Why is the length of the historical record limited to 2003 to 2020?
The length of the historical record is limited to this period because of the satellite record of MODIS data. Ideally, a long historical record would be preferred. However, in this 18-year period, it is assumed that many locations have experienced representative events for most ForDRI drought intensity classifications. Since the MODIS data is already discontinued, we are using the Visible Infrared Imaging Radiometer Suite (VIIRS) data for recent years’ ForDRI maps as well as for operational purposes3.
How is the accuracy of ForDRI assessed? Are future updates or improvements of ForDRI models planned?

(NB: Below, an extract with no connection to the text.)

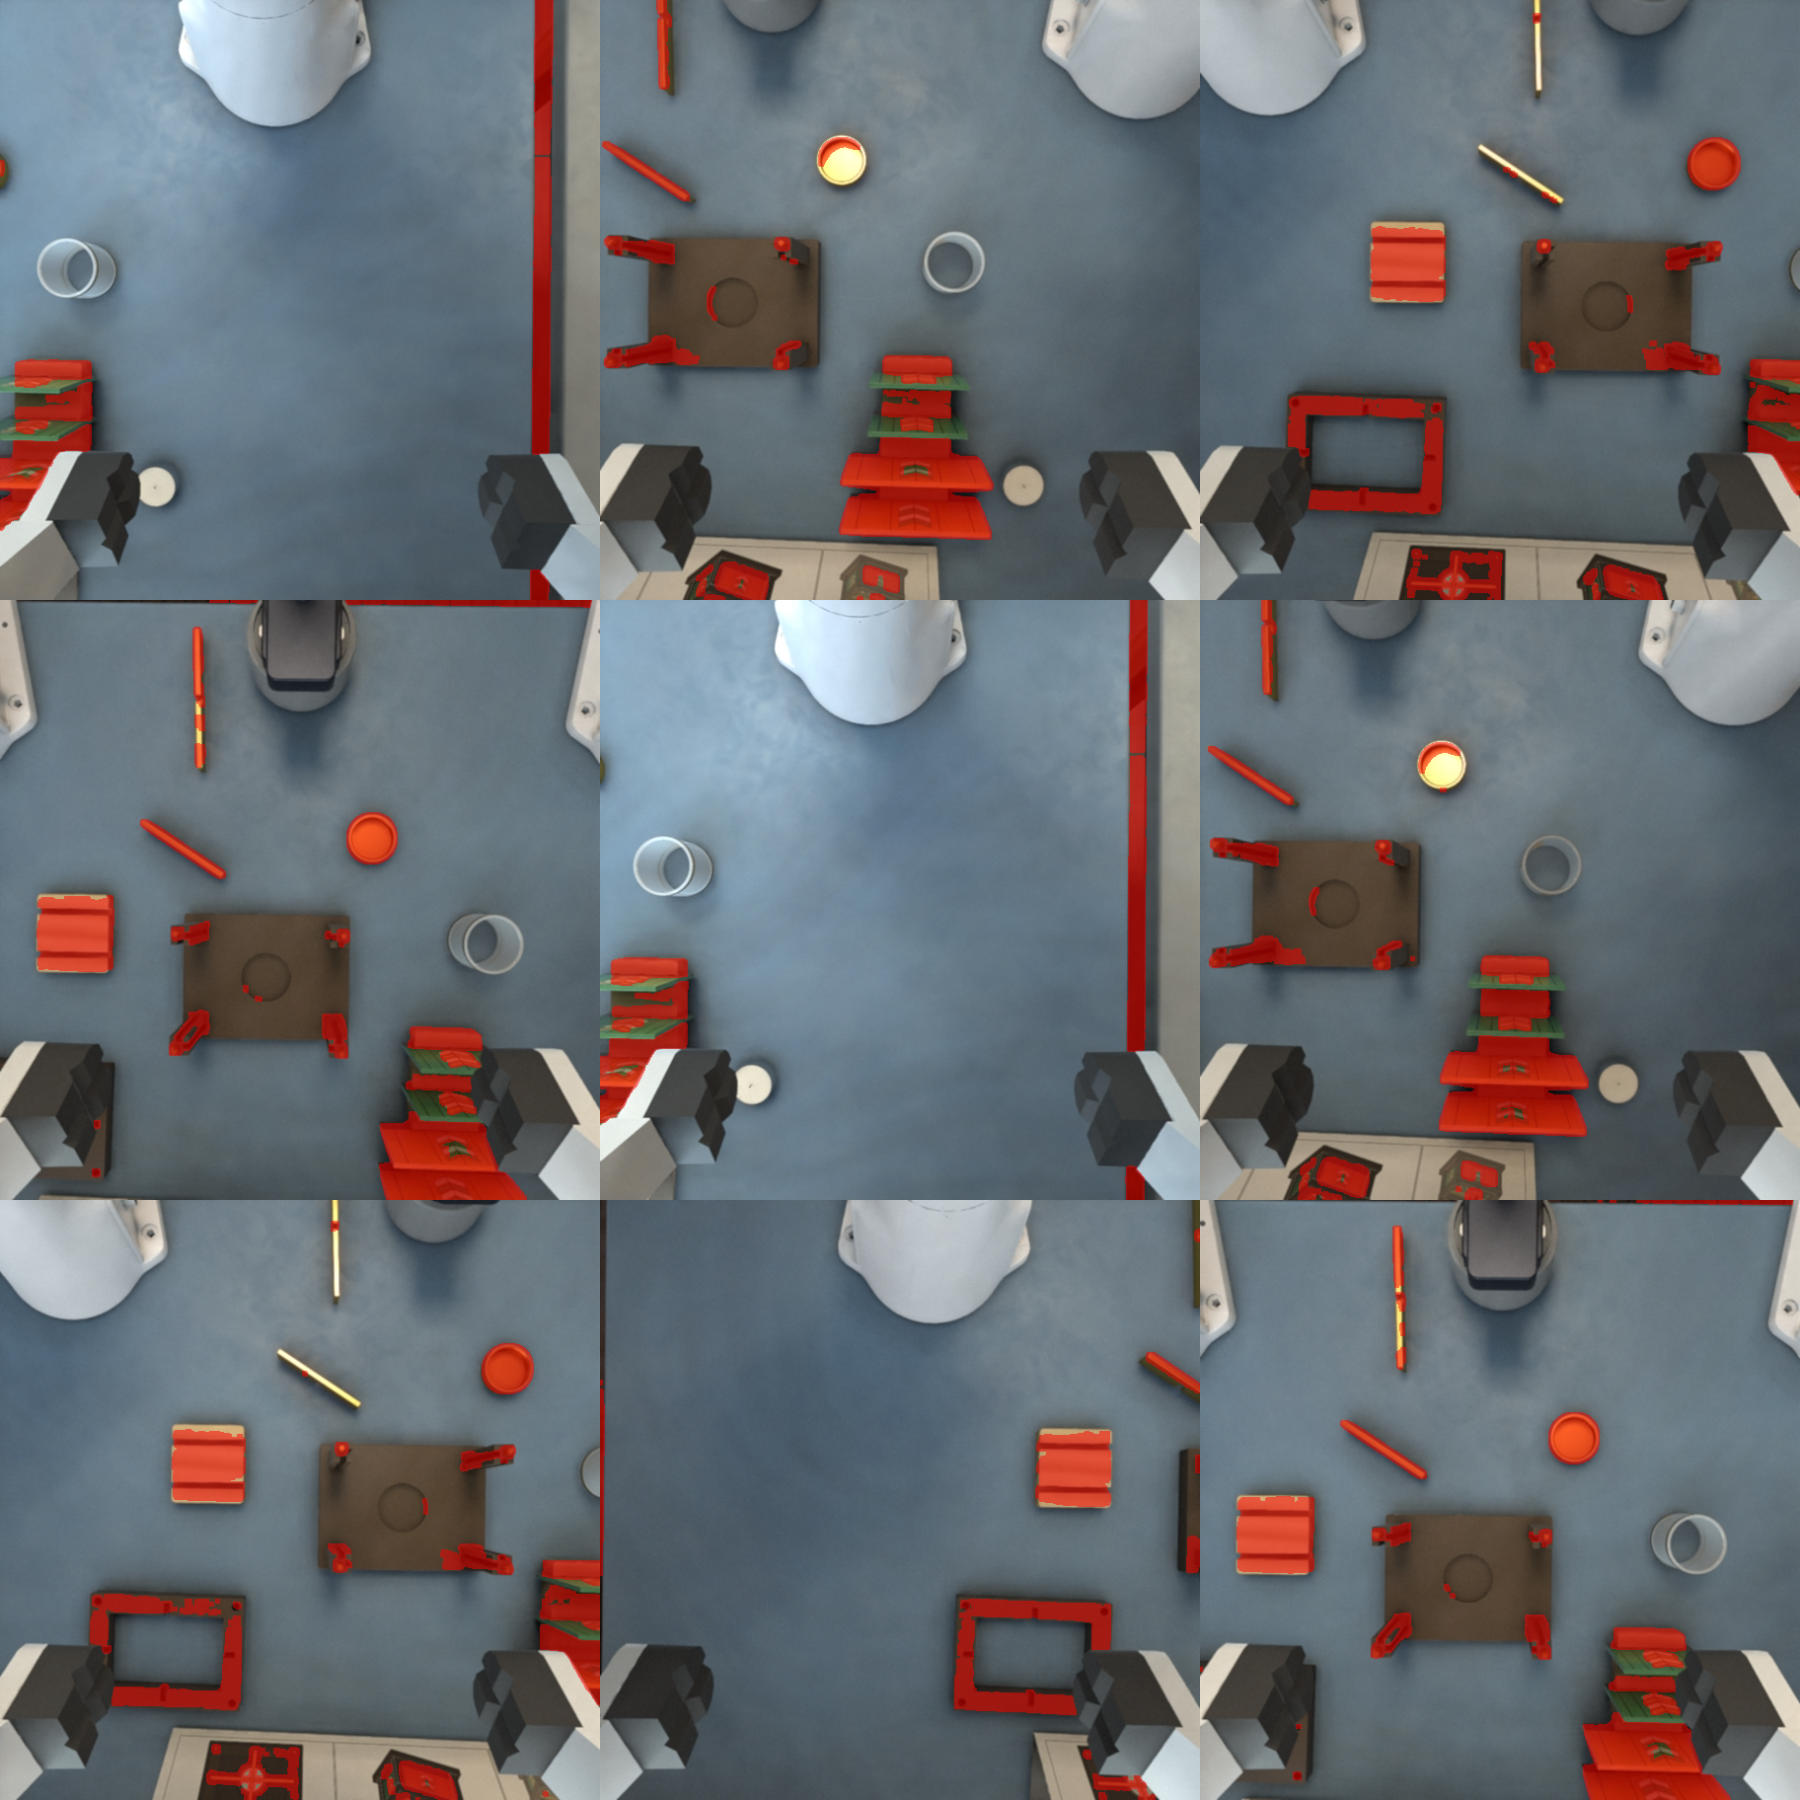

The ForDRI values were compared with normalized weekly Bowen ratio data (a biophysically based indicator of stress) from 22 AmeriFlux sites and 66 tree ring sites in the U.S. There were relatively strong and significant correlations between ForDRI and Bowen ratio data as well as ForDRI and tree-ring increments at the sites that had experienced intense drought. However, we are continuing to evaluate the ForDRI model and associated products by collecting feedback from experts (and users) to improve the model. Changes will be made to the existing ForDRI models if we find that new inputs improve the ForDRI maps. Thus, we plan to investigate new model inputs and other changes to the ForDRI model over the upcoming year for the continental U.S.
For technical questions, contact:
Dr. Tsegaye Tadesse, email: ttadesse2@unl.edu
References
- Tadesse, T., Hollinger, D.Y., Bayissa, Y.A., Svoboda, M., Fuchs, B., Zhang, B., Demissie, G., Wardlow, B.D., Bohrer, G., Clark, K.L. and Desai, A.R., 2020. Forest Drought Response Index (ForDRI): a new combined model to monitor forest drought in the eastern United States. Remote Sensing, 12(21), p.3605.
- USDA Forest Service. National Forest Type Dataset. 2020. Available online: https://data.fs.usda.gov/geodata/rastergateway/forest_type/
- Benedict, T.D., Brown, J.F., Boyte, S.P., Howard, D.M., Fuchs, B.A., Wardlow, B.D., Tadesse, T. and Evenson, K.A., 2021. Exploring VIIRS continuity with MODIS in an expedited capability for monitoring drought-related vegetation conditions. Remote Sensing, 13(6), p.1210.